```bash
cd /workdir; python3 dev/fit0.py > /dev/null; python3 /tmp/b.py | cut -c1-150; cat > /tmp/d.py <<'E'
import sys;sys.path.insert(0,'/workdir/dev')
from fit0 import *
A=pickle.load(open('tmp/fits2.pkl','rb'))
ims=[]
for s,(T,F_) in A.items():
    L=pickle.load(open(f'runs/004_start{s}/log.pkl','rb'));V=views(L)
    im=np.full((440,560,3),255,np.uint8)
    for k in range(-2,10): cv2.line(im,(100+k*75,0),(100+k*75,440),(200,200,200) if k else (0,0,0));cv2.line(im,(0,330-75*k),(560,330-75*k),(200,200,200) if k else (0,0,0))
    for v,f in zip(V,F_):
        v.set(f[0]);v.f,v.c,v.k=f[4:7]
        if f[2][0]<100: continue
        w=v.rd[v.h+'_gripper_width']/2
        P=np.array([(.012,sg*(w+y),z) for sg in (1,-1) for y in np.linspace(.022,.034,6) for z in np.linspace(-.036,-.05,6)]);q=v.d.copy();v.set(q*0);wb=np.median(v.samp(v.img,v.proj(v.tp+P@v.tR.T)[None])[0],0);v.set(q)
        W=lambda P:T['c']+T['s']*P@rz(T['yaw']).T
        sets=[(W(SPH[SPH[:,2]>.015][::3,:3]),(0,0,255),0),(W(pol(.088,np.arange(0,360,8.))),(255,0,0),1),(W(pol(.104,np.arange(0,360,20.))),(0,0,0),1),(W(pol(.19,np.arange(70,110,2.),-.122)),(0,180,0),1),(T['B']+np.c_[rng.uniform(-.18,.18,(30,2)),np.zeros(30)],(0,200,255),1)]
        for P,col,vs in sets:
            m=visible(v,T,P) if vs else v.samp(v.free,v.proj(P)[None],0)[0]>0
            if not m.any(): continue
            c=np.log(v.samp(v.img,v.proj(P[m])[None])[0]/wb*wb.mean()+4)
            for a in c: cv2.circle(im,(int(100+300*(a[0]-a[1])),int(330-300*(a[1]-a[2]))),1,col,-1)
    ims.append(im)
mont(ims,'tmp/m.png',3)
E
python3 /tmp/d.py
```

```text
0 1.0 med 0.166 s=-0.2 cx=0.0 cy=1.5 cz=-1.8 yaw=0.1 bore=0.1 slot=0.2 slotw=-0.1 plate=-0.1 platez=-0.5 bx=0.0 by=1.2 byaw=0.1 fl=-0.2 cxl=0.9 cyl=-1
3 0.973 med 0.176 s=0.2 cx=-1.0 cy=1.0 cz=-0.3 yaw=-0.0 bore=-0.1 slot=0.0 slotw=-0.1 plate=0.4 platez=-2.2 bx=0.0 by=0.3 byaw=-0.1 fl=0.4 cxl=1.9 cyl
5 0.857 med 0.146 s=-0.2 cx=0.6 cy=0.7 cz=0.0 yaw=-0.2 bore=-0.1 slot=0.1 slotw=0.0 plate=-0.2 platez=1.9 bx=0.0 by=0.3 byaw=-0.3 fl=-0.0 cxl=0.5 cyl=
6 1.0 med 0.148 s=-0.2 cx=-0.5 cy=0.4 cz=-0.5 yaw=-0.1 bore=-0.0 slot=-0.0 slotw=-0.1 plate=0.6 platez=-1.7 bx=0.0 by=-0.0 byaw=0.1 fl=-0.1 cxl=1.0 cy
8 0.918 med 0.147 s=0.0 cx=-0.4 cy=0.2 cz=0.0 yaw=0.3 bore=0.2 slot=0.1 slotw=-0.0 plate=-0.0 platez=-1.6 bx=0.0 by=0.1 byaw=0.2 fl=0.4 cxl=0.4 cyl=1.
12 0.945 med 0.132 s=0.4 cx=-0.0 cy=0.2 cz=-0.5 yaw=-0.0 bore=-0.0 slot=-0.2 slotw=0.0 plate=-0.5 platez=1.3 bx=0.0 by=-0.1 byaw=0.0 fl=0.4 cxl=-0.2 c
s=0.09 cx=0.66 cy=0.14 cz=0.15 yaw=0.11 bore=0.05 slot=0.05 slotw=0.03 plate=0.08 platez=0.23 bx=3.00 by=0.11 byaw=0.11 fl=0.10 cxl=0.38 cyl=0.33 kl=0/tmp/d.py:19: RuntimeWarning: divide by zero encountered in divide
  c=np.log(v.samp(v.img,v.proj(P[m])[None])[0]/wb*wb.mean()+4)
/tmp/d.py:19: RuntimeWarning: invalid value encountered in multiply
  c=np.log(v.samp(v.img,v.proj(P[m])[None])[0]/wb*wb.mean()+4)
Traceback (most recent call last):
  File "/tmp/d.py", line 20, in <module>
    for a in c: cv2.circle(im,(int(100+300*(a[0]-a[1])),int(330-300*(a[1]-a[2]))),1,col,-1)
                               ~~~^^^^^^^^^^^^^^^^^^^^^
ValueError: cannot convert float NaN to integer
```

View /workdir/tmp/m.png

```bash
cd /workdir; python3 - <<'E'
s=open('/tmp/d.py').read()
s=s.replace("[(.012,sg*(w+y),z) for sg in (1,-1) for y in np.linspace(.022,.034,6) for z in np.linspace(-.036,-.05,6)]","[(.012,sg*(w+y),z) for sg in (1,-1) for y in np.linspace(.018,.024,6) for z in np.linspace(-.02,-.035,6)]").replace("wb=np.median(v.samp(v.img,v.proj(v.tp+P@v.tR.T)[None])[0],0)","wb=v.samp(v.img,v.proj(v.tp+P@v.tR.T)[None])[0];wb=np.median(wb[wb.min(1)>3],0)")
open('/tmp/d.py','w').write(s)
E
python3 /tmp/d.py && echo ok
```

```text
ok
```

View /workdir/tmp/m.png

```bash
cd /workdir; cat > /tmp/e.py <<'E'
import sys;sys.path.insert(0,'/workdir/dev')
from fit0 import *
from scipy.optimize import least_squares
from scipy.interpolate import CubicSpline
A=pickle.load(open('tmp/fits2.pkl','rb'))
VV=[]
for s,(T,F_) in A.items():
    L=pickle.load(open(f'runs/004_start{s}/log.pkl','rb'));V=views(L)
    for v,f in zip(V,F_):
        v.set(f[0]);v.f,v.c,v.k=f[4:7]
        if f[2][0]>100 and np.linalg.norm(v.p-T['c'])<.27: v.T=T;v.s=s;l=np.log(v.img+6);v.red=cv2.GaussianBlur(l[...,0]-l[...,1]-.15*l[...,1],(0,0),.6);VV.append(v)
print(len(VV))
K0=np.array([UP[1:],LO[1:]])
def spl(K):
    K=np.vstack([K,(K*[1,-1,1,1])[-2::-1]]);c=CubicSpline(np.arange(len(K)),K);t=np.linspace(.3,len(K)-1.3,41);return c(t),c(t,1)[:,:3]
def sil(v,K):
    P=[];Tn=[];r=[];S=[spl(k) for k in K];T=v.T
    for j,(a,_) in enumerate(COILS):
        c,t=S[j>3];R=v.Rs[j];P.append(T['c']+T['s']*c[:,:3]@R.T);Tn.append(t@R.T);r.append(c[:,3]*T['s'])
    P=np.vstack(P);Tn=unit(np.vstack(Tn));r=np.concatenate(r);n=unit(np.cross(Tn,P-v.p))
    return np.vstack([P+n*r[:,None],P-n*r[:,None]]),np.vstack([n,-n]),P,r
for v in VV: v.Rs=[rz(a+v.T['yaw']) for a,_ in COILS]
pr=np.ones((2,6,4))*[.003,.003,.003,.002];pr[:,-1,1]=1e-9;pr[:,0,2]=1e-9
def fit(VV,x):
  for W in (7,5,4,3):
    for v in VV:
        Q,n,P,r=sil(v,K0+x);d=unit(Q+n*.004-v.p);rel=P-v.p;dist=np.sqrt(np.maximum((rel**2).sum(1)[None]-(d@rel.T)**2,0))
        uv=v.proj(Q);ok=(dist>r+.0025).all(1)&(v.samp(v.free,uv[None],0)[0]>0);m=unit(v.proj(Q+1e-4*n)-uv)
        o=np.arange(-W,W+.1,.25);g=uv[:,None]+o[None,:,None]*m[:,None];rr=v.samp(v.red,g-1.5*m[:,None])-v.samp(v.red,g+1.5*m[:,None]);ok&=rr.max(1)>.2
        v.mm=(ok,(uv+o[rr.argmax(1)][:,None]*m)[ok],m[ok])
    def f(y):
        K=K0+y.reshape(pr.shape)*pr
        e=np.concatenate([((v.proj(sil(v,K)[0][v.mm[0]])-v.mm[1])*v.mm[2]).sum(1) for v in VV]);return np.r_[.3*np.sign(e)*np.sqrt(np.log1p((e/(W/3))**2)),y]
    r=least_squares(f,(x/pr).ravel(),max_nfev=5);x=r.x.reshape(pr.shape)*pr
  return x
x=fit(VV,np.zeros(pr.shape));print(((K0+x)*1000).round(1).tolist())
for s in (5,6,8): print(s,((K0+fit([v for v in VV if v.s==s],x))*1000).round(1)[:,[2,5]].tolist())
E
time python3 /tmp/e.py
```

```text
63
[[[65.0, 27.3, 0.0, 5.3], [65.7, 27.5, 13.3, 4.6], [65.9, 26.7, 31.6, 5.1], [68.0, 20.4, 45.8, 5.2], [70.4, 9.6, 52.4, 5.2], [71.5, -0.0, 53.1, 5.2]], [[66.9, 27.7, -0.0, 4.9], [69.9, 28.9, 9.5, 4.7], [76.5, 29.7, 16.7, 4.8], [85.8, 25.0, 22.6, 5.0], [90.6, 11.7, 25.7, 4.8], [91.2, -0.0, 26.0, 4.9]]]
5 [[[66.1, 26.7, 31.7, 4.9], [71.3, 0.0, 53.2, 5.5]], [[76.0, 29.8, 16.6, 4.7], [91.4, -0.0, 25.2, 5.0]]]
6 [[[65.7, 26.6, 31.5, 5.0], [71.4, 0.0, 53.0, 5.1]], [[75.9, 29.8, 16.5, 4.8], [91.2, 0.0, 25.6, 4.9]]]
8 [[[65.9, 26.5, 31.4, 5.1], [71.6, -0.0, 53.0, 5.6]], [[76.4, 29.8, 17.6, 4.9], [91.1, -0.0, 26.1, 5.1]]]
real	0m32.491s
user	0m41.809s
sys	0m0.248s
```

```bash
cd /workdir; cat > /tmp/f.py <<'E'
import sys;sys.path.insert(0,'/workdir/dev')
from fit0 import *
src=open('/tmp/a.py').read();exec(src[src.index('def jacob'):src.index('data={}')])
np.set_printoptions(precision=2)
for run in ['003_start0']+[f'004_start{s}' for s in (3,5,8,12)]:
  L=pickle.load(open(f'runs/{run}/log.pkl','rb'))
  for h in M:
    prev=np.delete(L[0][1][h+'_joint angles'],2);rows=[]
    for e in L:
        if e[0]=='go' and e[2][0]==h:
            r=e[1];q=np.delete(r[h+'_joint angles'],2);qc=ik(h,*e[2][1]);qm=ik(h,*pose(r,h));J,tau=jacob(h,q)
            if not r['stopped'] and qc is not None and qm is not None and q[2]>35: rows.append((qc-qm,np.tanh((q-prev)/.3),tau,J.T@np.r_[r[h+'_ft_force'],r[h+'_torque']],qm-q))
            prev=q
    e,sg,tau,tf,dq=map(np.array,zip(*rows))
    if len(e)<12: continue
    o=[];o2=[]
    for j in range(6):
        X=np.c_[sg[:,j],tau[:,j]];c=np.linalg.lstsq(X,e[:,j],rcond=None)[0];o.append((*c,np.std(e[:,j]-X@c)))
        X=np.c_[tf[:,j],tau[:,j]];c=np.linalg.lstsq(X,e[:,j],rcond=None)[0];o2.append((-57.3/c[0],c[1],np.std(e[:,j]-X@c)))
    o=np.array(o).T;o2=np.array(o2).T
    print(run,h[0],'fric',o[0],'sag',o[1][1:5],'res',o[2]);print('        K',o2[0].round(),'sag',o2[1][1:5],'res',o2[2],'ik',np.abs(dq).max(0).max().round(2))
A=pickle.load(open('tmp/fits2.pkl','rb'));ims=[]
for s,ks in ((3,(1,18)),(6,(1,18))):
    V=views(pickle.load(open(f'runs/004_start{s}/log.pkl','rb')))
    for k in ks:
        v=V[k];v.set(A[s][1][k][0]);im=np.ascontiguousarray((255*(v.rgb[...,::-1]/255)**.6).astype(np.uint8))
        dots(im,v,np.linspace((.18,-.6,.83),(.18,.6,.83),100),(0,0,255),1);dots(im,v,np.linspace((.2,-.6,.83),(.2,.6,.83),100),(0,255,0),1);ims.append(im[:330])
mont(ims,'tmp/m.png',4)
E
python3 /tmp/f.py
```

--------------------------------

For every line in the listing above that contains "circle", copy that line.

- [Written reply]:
            for a in c: cv2.circle(im,(int(100+300*(a[0]-a[1])),int(330-300*(a[1]-a[2]))),1,col,-1)
    for a in c: cv2.circle(im,(int(100+300*(a[0]-a[1])),int(330-300*(a[1]-a[2]))),1,col,-1)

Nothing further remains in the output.